Constructing an Animal Phylogenetic Tree
The current understanding of evolutionary relationships among animal, or Metazoa, phyla begins with the distinction between animals with true differentiated tissues, called Eumetazoa, and animal phyla that do not have true differentiated tissues, such as the sponges (Porifera) and the Placozoa. Similarities between the feeding cells of sponges (choanocytes) and choanoflagellate protists (Figure 26.1.1) have been used to suggest that Metazoa evolved from a common ancestral organism that resembled the modern colonial choanoflagellates.
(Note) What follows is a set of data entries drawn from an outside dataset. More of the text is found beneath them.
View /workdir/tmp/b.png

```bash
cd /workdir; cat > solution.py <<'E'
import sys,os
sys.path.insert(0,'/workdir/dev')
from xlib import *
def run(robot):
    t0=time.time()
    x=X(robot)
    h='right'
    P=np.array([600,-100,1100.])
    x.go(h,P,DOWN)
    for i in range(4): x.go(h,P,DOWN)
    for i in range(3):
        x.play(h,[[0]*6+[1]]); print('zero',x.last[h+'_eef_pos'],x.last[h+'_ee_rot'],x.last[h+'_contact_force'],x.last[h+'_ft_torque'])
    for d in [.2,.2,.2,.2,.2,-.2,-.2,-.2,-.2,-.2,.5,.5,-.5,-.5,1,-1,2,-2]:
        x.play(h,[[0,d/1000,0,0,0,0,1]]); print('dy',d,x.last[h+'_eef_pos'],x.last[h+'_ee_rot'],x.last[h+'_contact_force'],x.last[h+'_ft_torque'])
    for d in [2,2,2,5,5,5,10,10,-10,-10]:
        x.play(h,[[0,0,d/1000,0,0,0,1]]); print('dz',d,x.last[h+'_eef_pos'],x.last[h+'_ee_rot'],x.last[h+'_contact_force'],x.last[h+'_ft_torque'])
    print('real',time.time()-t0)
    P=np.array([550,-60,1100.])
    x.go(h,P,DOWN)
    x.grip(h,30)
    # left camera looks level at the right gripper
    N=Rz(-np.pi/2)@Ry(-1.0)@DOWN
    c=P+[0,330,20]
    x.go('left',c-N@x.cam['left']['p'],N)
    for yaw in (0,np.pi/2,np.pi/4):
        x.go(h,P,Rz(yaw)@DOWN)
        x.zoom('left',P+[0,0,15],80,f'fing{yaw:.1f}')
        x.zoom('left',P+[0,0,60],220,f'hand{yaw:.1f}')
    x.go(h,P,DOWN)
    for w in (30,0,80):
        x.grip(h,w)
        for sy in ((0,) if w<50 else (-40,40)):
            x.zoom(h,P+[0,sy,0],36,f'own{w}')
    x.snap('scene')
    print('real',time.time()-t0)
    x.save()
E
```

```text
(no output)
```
Eumetazoa are subdivided into radially symmetrical animals and bilaterally symmetrical animals, and are thus classified into the clades Bilateria and Radiata, respectively. As mentioned earlier, the cnidarians and ctenophores are animal phyla with true radial, biradial, or rotational symmetry. All other Eumetazoa are members of the Bilateria clade. The bilaterally symmetrical animals are further divided into deuterostomes (including chordates and echinoderms) and two distinct clades of protostomes (including ecdysozoans and lophotrochozoans) (Figure 26.1.2a,b). Ecdysozoa includes nematodes and arthropods; they are so named for a commonly found characteristic among the group: the physiological process of exoskeletal molting followed by the “stripping” of the outer cuticular layer, called ecdysis. Lophotrochozoa is named for two structural features, each common to certain phyla within the clade. Some lophotrochozoan phyla are characterized by a larval stage called trochophore larvae, and other phyla are characterized by the presence of a feeding structure called a lophophore (thus, the shorter term, “lopho-trocho-zoa”).